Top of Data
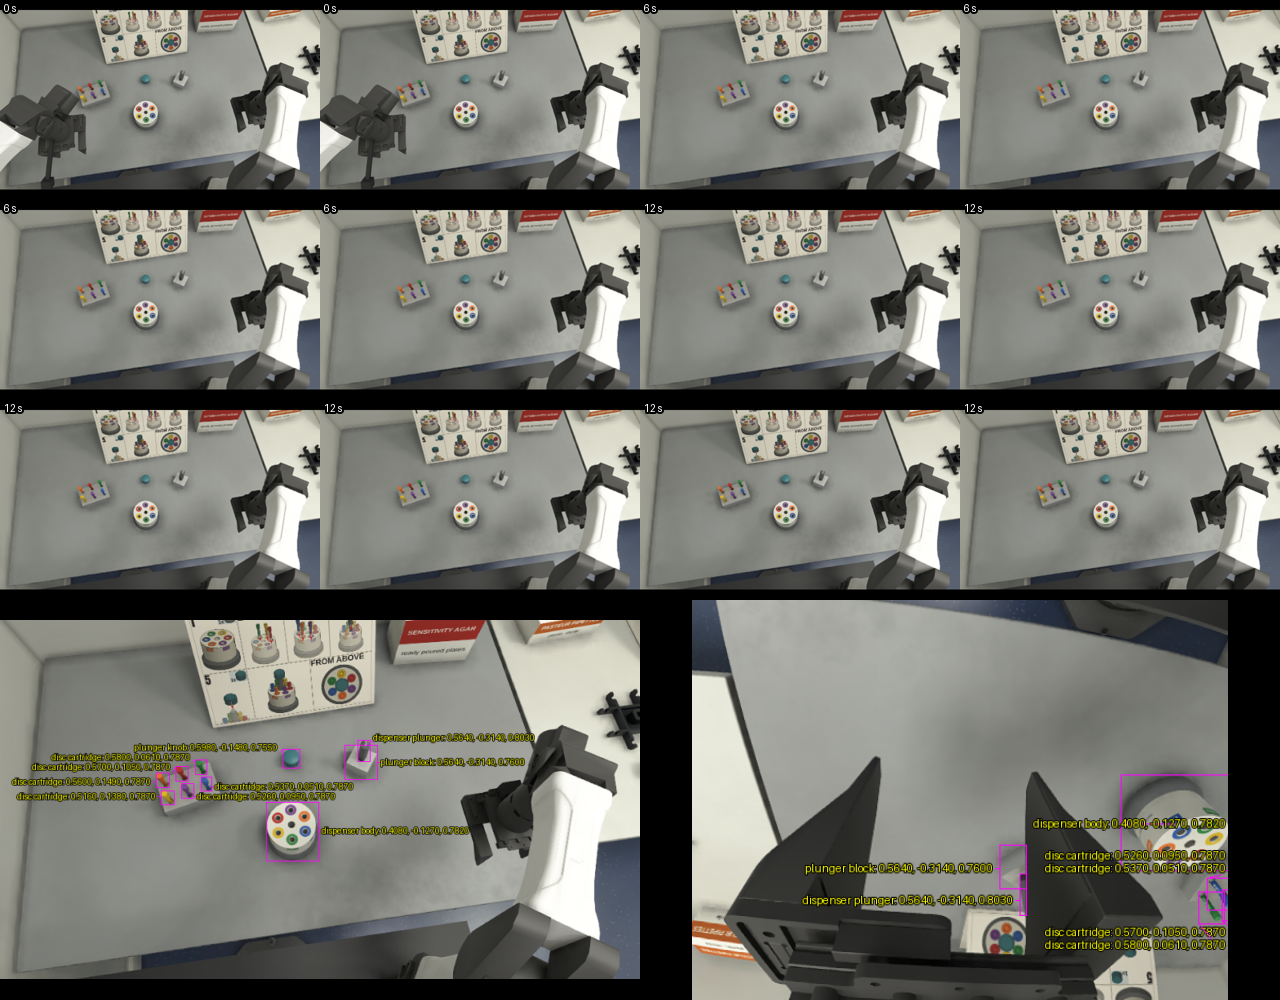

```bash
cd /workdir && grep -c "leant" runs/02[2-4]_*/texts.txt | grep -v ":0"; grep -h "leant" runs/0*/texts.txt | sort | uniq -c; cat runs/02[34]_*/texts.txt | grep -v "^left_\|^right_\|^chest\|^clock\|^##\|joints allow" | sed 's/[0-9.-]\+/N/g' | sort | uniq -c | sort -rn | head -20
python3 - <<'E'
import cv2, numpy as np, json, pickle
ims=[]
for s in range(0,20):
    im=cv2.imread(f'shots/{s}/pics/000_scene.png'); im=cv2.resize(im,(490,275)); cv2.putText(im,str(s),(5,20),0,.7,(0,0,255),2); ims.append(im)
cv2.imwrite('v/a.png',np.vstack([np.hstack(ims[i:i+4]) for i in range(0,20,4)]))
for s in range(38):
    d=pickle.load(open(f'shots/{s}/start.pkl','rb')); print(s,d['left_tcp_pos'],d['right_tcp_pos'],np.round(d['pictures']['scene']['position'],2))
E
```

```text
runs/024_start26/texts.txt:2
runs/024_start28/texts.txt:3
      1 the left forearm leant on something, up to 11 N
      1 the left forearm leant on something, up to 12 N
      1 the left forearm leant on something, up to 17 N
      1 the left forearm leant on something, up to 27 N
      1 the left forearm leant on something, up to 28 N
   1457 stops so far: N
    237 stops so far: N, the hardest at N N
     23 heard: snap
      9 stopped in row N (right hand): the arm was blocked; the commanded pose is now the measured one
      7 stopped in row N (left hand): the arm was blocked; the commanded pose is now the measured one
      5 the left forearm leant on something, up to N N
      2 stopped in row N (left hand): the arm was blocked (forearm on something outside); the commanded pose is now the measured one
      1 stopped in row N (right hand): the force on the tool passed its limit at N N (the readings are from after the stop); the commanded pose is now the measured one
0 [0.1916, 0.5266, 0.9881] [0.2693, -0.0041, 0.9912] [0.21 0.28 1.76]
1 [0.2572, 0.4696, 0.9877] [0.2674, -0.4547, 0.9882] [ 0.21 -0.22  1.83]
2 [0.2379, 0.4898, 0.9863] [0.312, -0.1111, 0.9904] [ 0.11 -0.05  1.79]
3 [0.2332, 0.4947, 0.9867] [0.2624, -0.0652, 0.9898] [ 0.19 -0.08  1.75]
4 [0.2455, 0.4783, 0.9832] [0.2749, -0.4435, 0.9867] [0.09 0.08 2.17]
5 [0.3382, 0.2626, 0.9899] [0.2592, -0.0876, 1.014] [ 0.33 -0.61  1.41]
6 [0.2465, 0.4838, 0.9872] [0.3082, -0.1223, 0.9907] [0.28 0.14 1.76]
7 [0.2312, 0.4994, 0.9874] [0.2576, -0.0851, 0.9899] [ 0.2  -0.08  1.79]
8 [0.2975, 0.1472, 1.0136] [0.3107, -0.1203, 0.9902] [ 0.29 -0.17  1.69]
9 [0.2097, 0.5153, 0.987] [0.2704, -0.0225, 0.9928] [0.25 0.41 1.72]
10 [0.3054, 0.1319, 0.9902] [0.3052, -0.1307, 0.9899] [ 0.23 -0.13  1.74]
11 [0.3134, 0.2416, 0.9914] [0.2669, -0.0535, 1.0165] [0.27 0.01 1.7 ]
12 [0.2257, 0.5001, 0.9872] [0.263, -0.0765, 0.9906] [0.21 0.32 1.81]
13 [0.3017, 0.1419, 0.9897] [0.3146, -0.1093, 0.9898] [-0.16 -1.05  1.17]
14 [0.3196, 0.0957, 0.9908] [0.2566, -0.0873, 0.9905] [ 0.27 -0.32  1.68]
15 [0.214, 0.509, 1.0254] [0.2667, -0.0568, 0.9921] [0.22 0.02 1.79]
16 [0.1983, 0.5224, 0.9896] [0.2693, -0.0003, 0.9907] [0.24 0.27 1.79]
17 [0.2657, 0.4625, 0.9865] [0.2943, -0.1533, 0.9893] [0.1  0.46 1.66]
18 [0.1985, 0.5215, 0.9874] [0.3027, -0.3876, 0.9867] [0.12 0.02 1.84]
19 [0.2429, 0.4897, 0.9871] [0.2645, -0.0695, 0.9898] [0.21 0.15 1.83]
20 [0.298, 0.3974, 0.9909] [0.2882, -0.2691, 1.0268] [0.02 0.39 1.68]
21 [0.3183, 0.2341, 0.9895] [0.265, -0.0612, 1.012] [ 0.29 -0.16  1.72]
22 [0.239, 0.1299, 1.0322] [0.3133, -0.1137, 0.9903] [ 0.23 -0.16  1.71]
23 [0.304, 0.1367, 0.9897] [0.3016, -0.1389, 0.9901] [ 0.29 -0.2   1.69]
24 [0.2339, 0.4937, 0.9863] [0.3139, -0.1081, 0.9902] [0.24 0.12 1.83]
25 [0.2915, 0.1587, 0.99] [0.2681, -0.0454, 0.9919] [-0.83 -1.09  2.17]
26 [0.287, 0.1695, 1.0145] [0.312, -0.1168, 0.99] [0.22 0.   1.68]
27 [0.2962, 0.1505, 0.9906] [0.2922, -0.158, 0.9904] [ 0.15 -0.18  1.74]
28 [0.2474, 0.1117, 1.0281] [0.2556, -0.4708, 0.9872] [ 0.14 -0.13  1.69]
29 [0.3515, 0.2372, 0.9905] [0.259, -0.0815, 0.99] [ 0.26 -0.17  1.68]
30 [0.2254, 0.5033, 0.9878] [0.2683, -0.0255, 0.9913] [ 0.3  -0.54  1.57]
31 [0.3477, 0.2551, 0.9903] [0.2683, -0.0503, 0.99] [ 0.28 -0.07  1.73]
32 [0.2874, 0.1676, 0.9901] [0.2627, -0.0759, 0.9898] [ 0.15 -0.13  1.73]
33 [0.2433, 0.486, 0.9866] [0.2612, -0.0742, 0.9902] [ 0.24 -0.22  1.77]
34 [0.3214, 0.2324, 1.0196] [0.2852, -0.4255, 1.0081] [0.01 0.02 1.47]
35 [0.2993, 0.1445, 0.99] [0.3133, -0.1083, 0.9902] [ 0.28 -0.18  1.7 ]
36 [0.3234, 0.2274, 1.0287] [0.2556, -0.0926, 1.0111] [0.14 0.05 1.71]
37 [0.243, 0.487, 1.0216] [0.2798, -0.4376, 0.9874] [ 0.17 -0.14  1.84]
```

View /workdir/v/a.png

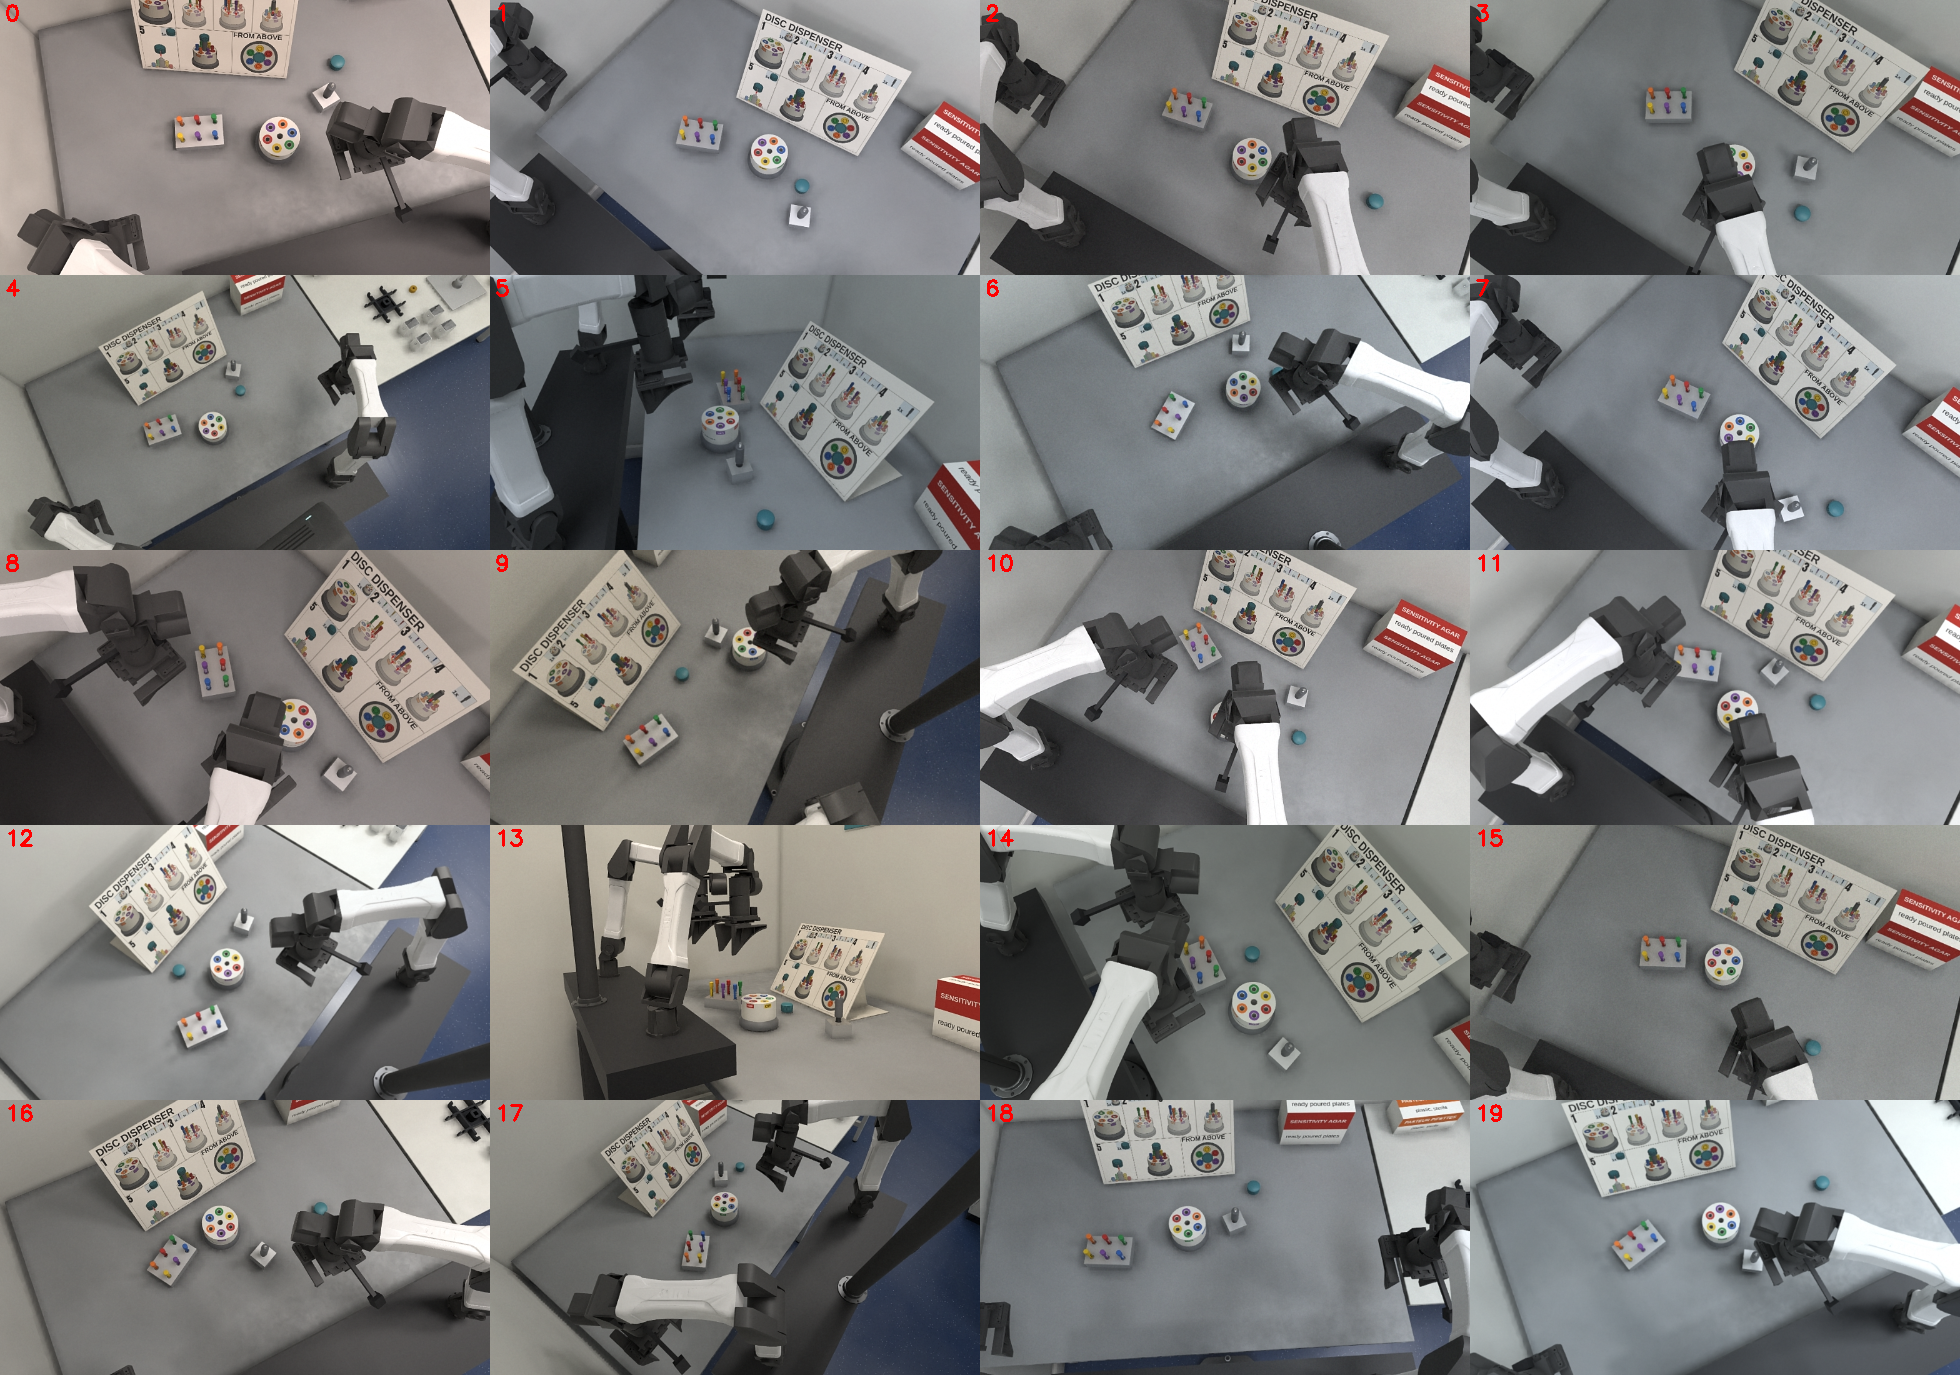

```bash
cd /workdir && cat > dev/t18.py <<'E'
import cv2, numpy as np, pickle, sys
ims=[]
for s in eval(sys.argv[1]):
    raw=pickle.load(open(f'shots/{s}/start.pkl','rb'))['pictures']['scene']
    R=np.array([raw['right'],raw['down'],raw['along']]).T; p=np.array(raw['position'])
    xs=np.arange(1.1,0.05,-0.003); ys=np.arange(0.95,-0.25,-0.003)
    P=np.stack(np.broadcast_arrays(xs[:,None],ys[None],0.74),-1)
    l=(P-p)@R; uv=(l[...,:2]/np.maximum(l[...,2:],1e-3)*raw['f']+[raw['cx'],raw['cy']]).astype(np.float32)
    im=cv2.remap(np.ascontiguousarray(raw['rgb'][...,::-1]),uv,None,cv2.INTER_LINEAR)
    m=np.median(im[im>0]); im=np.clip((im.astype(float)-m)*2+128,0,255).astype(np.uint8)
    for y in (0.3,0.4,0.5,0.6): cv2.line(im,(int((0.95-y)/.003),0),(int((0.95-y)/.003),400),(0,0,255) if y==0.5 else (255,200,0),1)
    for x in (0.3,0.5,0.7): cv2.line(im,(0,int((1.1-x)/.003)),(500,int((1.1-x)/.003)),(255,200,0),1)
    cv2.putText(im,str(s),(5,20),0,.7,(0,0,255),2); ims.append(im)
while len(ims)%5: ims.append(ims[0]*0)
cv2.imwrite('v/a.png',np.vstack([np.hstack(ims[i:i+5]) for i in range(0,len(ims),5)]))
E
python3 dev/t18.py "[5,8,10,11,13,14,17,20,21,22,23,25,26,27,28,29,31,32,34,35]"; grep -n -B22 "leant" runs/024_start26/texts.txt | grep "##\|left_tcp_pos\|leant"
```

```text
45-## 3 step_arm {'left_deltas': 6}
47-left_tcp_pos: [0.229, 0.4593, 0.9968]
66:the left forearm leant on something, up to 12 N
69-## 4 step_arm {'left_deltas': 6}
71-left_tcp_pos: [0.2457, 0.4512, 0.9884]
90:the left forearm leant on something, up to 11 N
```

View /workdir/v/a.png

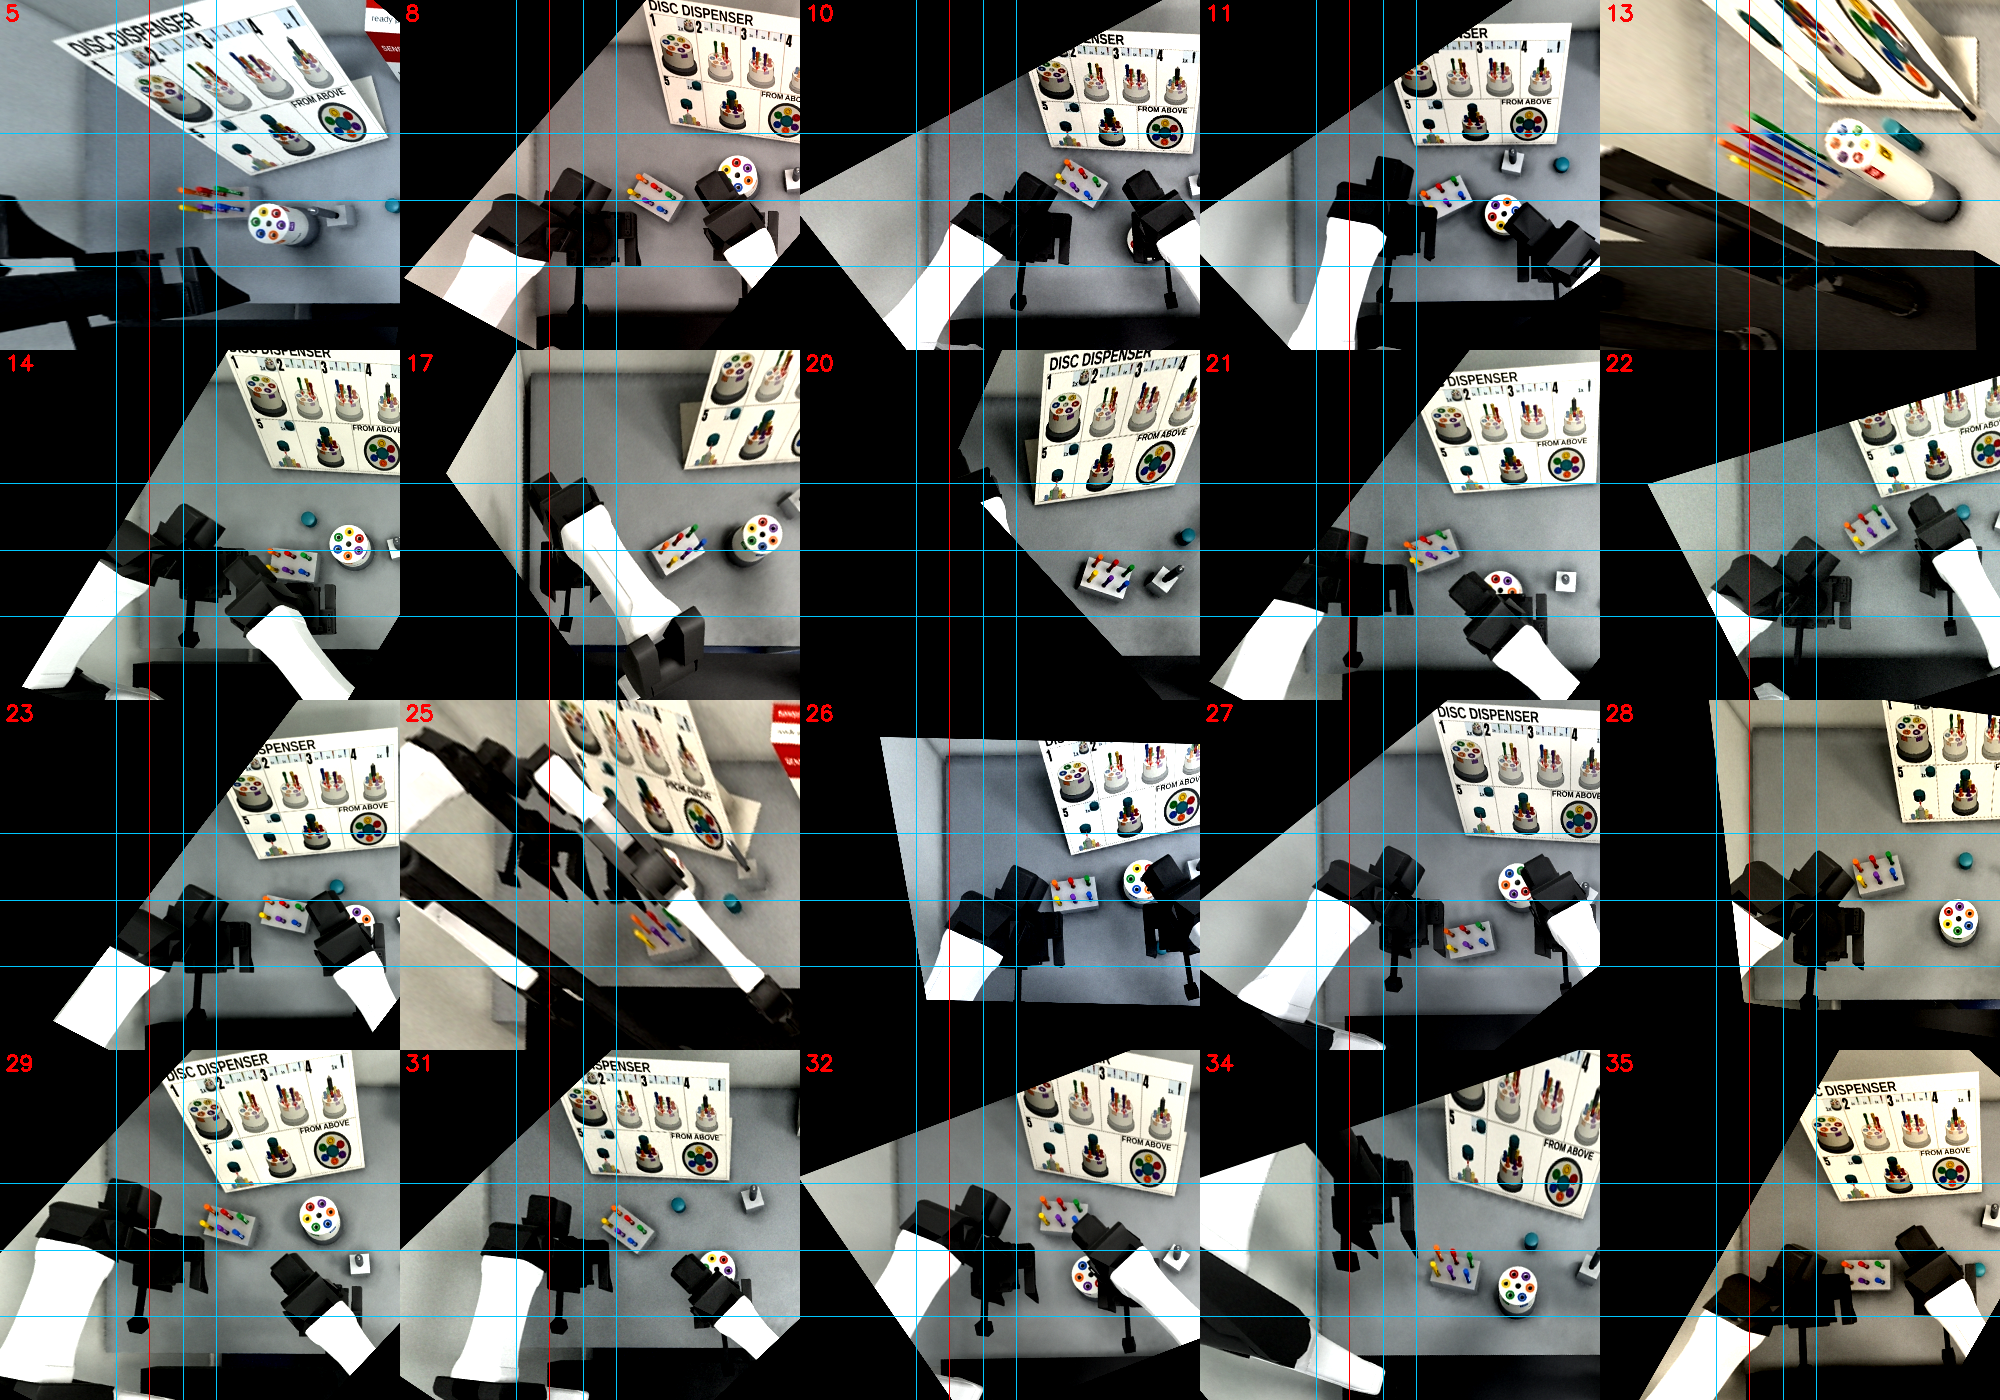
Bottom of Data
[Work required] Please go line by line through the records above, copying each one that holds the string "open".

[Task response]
    d=pickle.load(open(f'shots/{s}/start.pkl','rb')); print(s,d['left_tcp_pos'],d['right_tcp_pos'],np.round(d['pictures']['scene']['position'],2))
    raw=pickle.load(open(f'shots/{s}/start.pkl','rb'))['pictures']['scene']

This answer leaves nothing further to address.